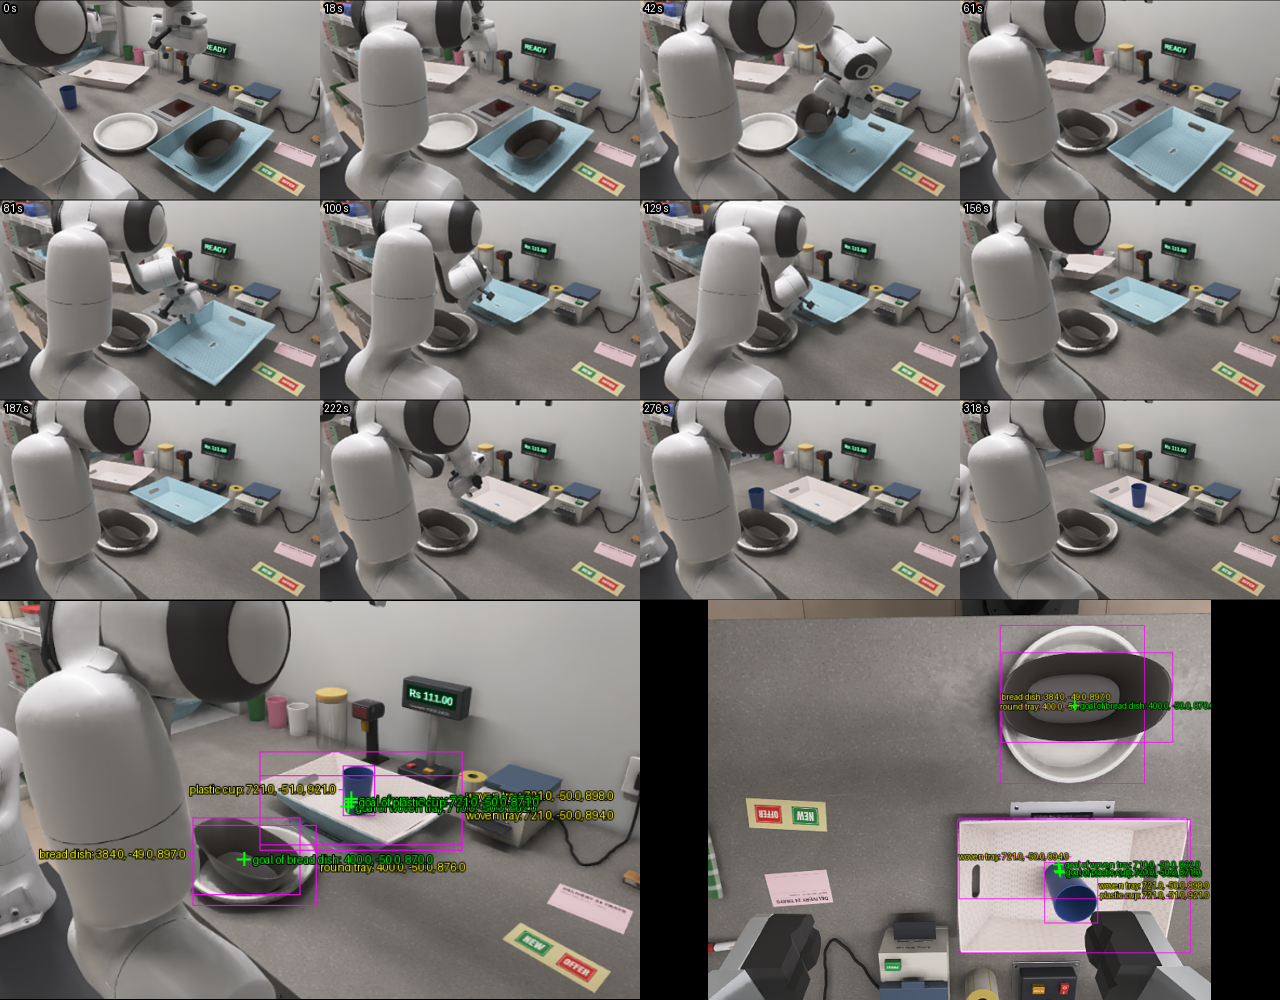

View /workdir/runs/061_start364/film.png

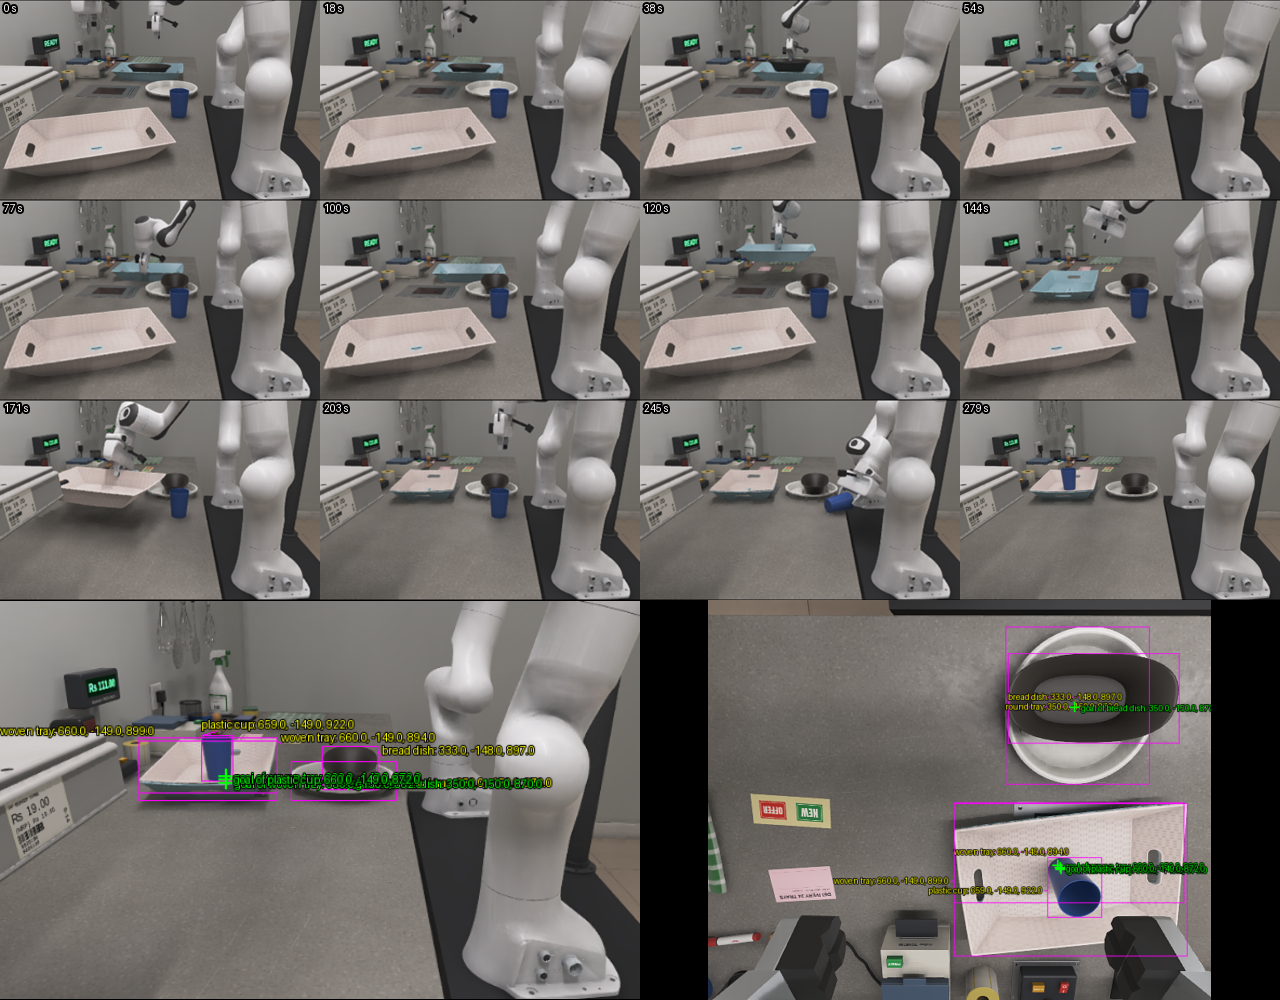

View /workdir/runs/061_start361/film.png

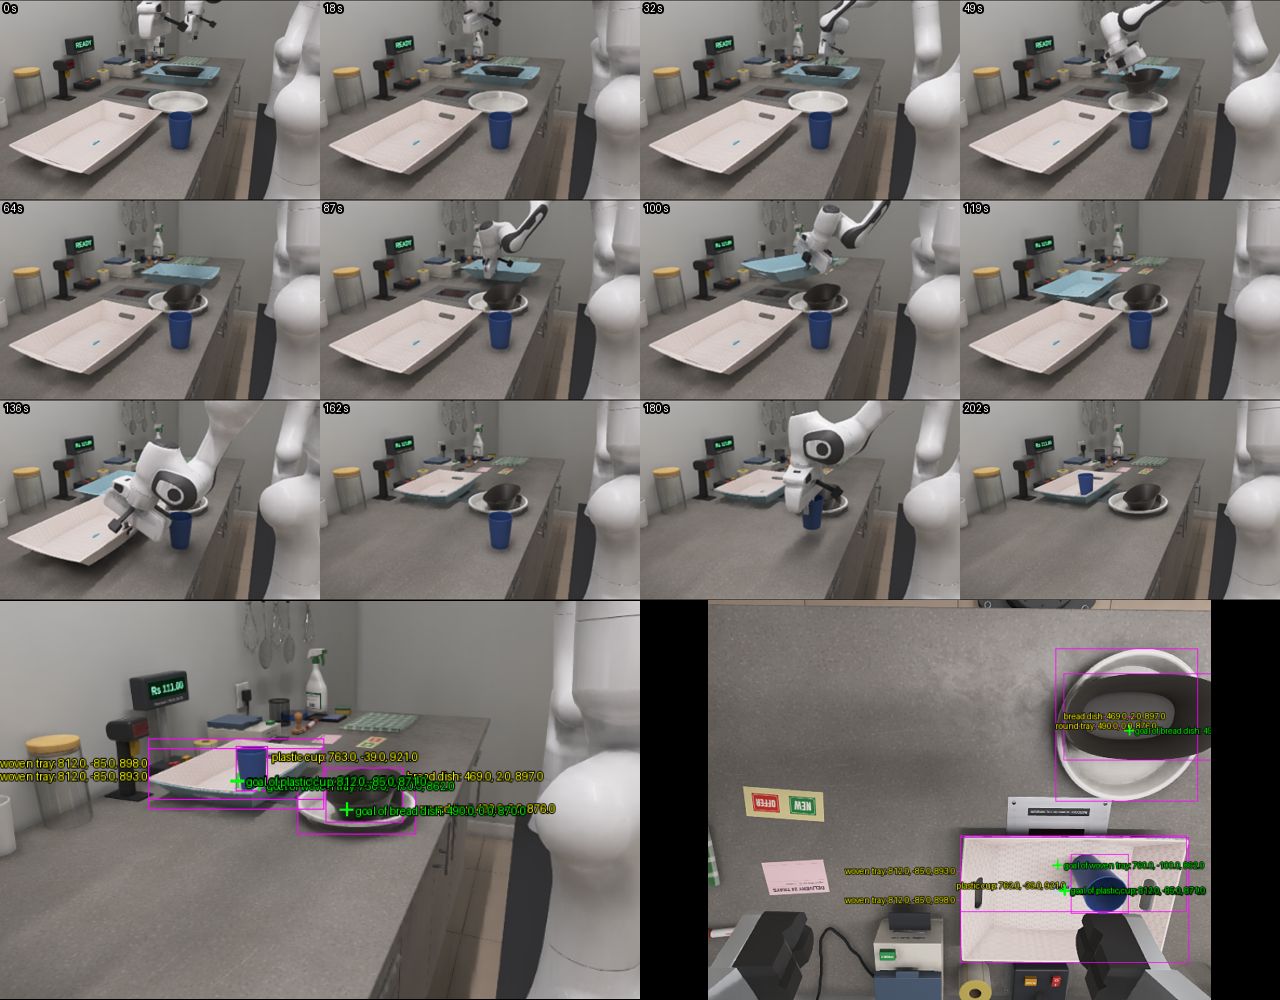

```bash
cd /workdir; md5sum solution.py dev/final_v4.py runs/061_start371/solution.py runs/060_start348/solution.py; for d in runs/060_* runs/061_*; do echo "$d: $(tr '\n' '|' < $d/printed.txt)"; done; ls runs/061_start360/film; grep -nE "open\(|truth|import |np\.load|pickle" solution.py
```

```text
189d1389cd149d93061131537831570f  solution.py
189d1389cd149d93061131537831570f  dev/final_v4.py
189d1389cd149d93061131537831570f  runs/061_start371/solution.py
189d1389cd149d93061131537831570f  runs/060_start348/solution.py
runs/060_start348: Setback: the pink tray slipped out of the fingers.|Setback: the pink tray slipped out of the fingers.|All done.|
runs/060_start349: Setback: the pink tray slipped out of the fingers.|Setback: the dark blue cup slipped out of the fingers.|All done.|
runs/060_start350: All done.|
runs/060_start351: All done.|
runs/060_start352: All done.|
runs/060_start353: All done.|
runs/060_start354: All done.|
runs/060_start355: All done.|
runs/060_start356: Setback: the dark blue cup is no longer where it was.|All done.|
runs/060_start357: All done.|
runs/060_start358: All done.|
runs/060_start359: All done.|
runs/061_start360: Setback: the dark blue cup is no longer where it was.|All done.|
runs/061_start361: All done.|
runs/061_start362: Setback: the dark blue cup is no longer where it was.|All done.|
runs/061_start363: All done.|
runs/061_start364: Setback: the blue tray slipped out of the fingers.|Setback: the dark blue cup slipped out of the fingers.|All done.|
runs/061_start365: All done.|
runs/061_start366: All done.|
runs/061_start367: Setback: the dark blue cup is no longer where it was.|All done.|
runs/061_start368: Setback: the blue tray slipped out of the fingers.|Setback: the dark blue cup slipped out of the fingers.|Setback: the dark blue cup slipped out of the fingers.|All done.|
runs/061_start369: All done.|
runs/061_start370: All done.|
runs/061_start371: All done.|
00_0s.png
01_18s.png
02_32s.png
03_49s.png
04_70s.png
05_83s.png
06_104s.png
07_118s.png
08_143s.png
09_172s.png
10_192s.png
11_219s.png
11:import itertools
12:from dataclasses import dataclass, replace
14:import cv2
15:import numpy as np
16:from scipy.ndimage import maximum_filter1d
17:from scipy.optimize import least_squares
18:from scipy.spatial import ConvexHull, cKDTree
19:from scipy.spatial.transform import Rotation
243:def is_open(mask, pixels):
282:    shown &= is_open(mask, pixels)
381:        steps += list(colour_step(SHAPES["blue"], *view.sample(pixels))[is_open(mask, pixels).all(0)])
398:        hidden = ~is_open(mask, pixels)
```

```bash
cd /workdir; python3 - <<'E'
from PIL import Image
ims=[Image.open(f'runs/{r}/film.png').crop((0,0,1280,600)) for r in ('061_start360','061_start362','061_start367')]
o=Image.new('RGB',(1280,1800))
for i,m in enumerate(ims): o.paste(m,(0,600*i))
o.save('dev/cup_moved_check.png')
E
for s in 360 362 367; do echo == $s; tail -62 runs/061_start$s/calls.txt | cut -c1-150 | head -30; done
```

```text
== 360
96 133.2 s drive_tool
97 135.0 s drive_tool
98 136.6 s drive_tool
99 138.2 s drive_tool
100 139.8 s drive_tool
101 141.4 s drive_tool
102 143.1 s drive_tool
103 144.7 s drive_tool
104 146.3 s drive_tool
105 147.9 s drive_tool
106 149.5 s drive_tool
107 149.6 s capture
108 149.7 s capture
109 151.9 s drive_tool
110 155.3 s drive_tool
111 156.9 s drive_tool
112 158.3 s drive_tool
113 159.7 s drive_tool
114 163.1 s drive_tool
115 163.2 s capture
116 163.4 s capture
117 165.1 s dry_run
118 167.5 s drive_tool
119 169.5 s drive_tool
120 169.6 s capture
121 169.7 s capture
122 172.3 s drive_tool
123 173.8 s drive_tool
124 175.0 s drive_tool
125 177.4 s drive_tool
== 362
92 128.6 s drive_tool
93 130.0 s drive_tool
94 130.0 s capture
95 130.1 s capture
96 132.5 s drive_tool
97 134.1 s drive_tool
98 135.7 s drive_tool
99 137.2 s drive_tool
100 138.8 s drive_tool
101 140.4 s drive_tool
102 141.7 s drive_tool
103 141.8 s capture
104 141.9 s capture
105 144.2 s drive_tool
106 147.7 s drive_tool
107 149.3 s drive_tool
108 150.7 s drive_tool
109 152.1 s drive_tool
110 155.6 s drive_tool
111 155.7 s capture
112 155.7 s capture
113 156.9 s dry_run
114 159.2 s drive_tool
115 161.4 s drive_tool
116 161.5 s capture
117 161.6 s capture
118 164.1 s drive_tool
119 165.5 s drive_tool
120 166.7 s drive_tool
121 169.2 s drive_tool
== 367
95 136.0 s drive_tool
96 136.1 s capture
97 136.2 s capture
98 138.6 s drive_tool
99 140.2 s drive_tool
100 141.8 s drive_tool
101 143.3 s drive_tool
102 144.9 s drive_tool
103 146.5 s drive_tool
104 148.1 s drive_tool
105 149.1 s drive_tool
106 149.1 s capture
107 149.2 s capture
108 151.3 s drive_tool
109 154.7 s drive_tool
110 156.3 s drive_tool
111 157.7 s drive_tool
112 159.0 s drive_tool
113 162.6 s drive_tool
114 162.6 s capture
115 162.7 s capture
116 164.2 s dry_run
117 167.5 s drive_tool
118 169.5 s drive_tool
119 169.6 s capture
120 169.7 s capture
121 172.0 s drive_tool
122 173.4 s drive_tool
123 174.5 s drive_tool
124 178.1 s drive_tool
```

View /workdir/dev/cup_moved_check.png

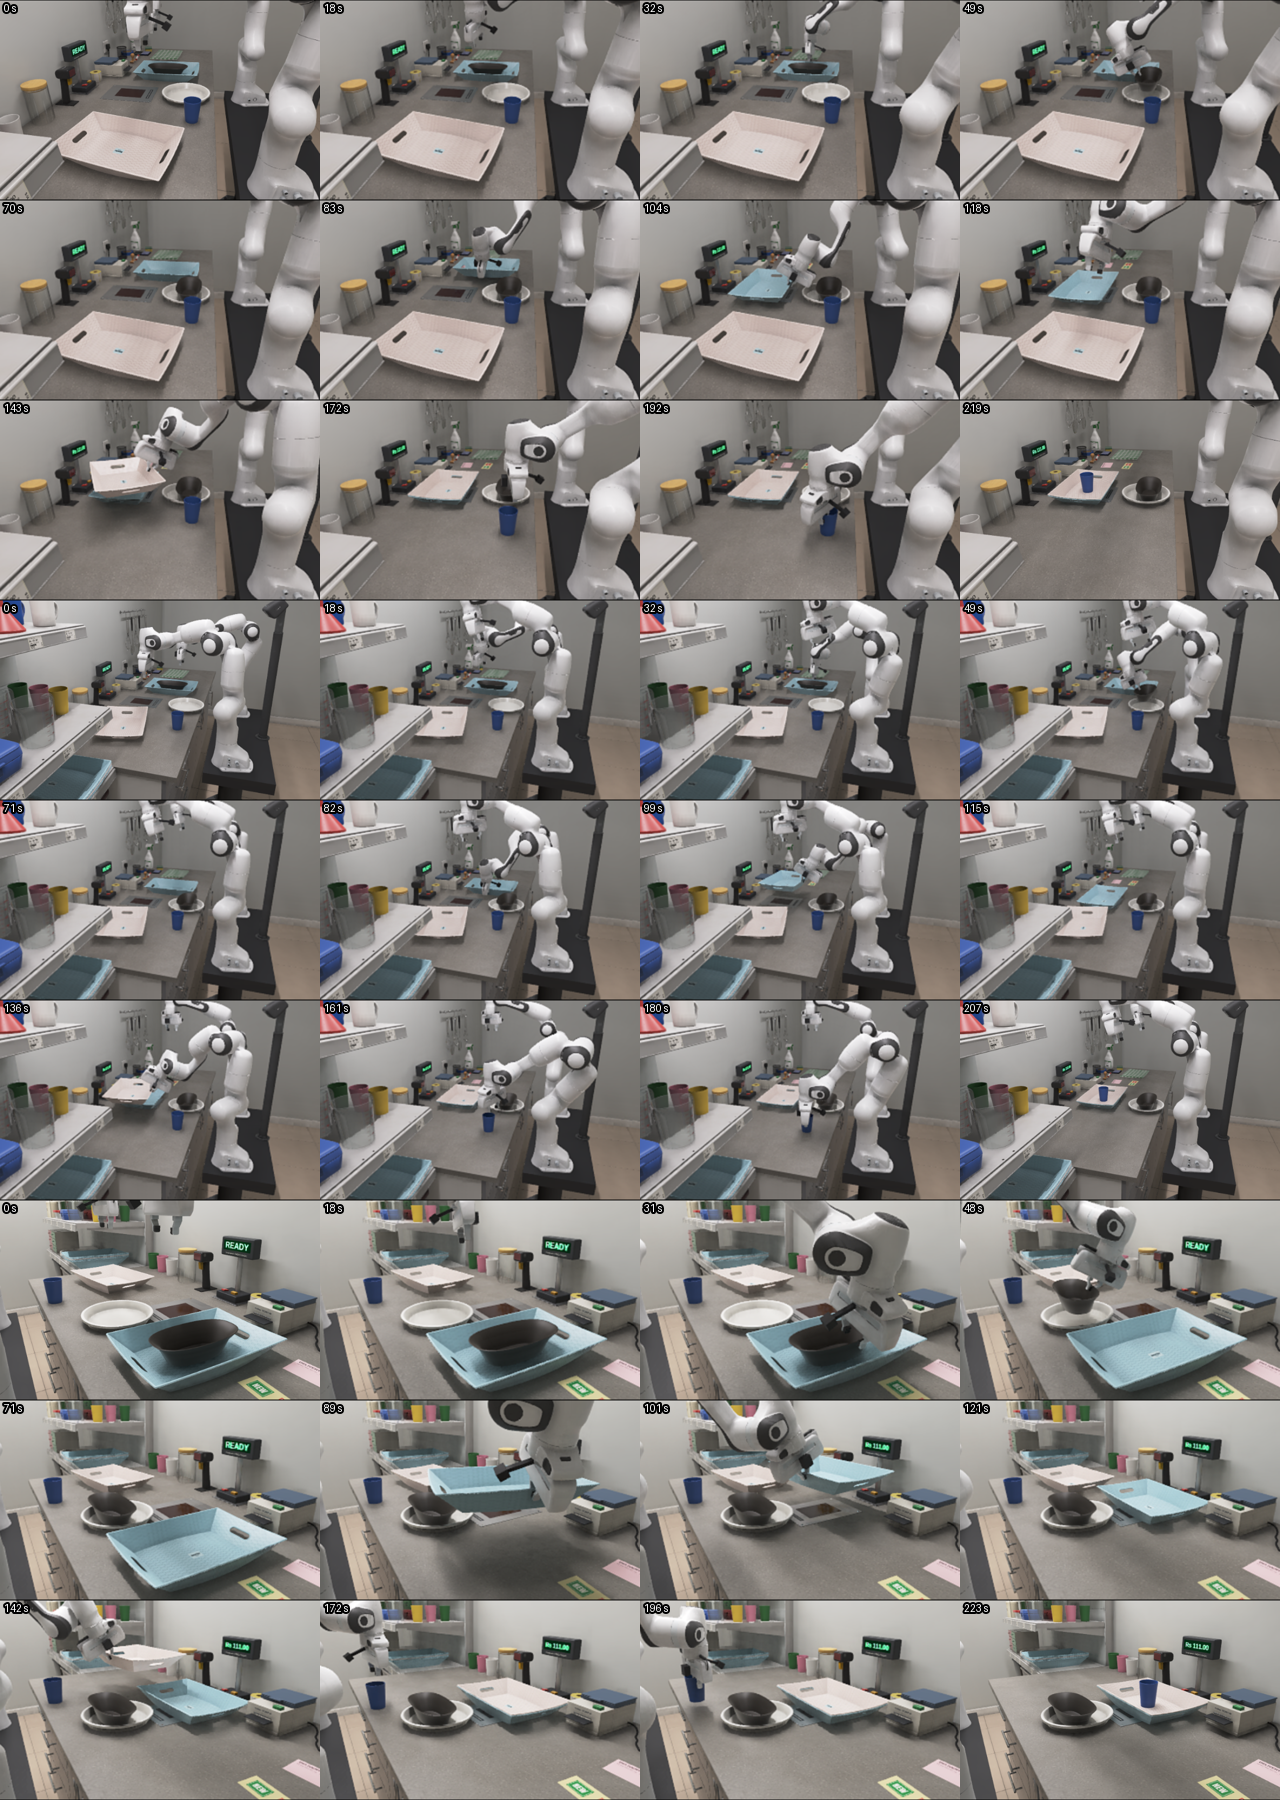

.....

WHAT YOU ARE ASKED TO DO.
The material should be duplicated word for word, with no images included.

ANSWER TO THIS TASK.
View /workdir/runs/061_start364/film.png


View /workdir/runs/061_start361/film.png


```bash
cd /workdir; md5sum solution.py dev/final_v4.py runs/061_start371/solution.py runs/060_start348/solution.py; for d in runs/060_* runs/061_*; do echo "$d: $(tr '\n' '|' < $d/printed.txt)"; done; ls runs/061_start360/film; grep -nE "open\(|truth|import |np\.load|pickle" solution.py
```

```text
189d1389cd149d93061131537831570f  solution.py
189d1389cd149d93061131537831570f  dev/final_v4.py
189d1389cd149d93061131537831570f  runs/061_start371/solution.py
189d1389cd149d93061131537831570f  runs/060_start348/solution.py
runs/060_start348: Setback: the pink tray slipped out of the fingers.|Setback: the pink tray slipped out of the fingers.|All done.|
runs/060_start349: Setback: the pink tray slipped out of the fingers.|Setback: the dark blue cup slipped out of the fingers.|All done.|
runs/060_start350: All done.|
runs/060_start351: All done.|
runs/060_start352: All done.|
runs/060_start353: All done.|
runs/060_start354: All done.|
runs/060_start355: All done.|
runs/060_start356: Setback: the dark blue cup is no longer where it was.|All done.|
runs/060_start357: All done.|
runs/060_start358: All done.|
runs/060_start359: All done.|
runs/061_start360: Setback: the dark blue cup is no longer where it was.|All done.|
runs/061_start361: All done.|
runs/061_start362: Setback: the dark blue cup is no longer where it was.|All done.|
runs/061_start363: All done.|
runs/061_start364: Setback: the blue tray slipped out of the fingers.|Setback: the dark blue cup slipped out of the fingers.|All done.|
runs/061_start365: All done.|
runs/061_start366: All done.|
runs/061_start367: Setback: the dark blue cup is no longer where it was.|All done.|
runs/061_start368: Setback: the blue tray slipped out of the fingers.|Setback: the dark blue cup slipped out of the fingers.|Setback: the dark blue cup slipped out of the fingers.|All done.|
runs/061_start369: All done.|
runs/061_start370: All done.|
runs/061_start371: All done.|
00_0s.png
01_18s.png
02_32s.png
03_49s.png
04_70s.png
05_83s.png
06_104s.png
07_118s.png
08_143s.png
09_172s.png
10_192s.png
11_219s.png
11:import itertools
12:from dataclasses import dataclass, replace
14:import cv2
15:import numpy as np
16:from scipy.ndimage import maximum_filter1d
17:from scipy.optimize import least_squares
18:from scipy.spatial import ConvexHull, cKDTree
19:from scipy.spatial.transform import Rotation
243:def is_open(mask, pixels):
282:    shown &= is_open(mask, pixels)
381:        steps += list(colour_step(SHAPES["blue"], *view.sample(pixels))[is_open(mask, pixels).all(0)])
398:        hidden = ~is_open(mask, pixels)
```

```bash
cd /workdir; python3 - <<'E'
from PIL import Image
ims=[Image.open(f'runs/{r}/film.png').crop((0,0,1280,600)) for r in ('061_start360','061_start362','061_start367')]
o=Image.new('RGB',(1280,1800))
for i,m in enumerate(ims): o.paste(m,(0,600*i))
o.save('dev/cup_moved_check.png')
E
for s in 360 362 367; do echo == $s; tail -62 runs/061_start$s/calls.txt | cut -c1-150 | head -30; done
```

```text
== 360
96 133.2 s drive_tool
97 135.0 s drive_tool
98 136.6 s drive_tool
99 138.2 s drive_tool
100 139.8 s drive_tool
101 141.4 s drive_tool
102 143.1 s drive_tool
103 144.7 s drive_tool
104 146.3 s drive_tool
105 147.9 s drive_tool
106 149.5 s drive_tool
107 149.6 s capture
108 149.7 s capture
109 151.9 s drive_tool
110 155.3 s drive_tool
111 156.9 s drive_tool
112 158.3 s drive_tool
113 159.7 s drive_tool
114 163.1 s drive_tool
115 163.2 s capture
116 163.4 s capture
117 165.1 s dry_run
118 167.5 s drive_tool
119 169.5 s drive_tool
120 169.6 s capture
121 169.7 s capture
122 172.3 s drive_tool
123 173.8 s drive_tool
124 175.0 s drive_tool
125 177.4 s drive_tool
== 362
92 128.6 s drive_tool
93 130.0 s drive_tool
94 130.0 s capture
95 130.1 s capture
96 132.5 s drive_tool
97 134.1 s drive_tool
98 135.7 s drive_tool
99 137.2 s drive_tool
100 138.8 s drive_tool
101 140.4 s drive_tool
102 141.7 s drive_tool
103 141.8 s capture
104 141.9 s capture
105 144.2 s drive_tool
106 147.7 s drive_tool
107 149.3 s drive_tool
108 150.7 s drive_tool
109 152.1 s drive_tool
110 155.6 s drive_tool
111 155.7 s capture
112 155.7 s capture
113 156.9 s dry_run
114 159.2 s drive_tool
115 161.4 s drive_tool
116 161.5 s capture
117 161.6 s capture
118 164.1 s drive_tool
119 165.5 s drive_tool
120 166.7 s drive_tool
121 169.2 s drive_tool
== 367
95 136.0 s drive_tool
96 136.1 s capture
97 136.2 s capture
98 138.6 s drive_tool
99 140.2 s drive_tool
100 141.8 s drive_tool
101 143.3 s drive_tool
102 144.9 s drive_tool
103 146.5 s drive_tool
104 148.1 s drive_tool
105 149.1 s drive_tool
106 149.1 s capture
107 149.2 s capture
108 151.3 s drive_tool
109 154.7 s drive_tool
110 156.3 s drive_tool
111 157.7 s drive_tool
112 159.0 s drive_tool
113 162.6 s drive_tool
114 162.6 s capture
115 162.7 s capture
116 164.2 s dry_run
117 167.5 s drive_tool
118 169.5 s drive_tool
119 169.6 s capture
120 169.7 s capture
121 172.0 s drive_tool
122 173.4 s drive_tool
123 174.5 s drive_tool
124 178.1 s drive_tool
```

View /workdir/dev/cup_moved_check.png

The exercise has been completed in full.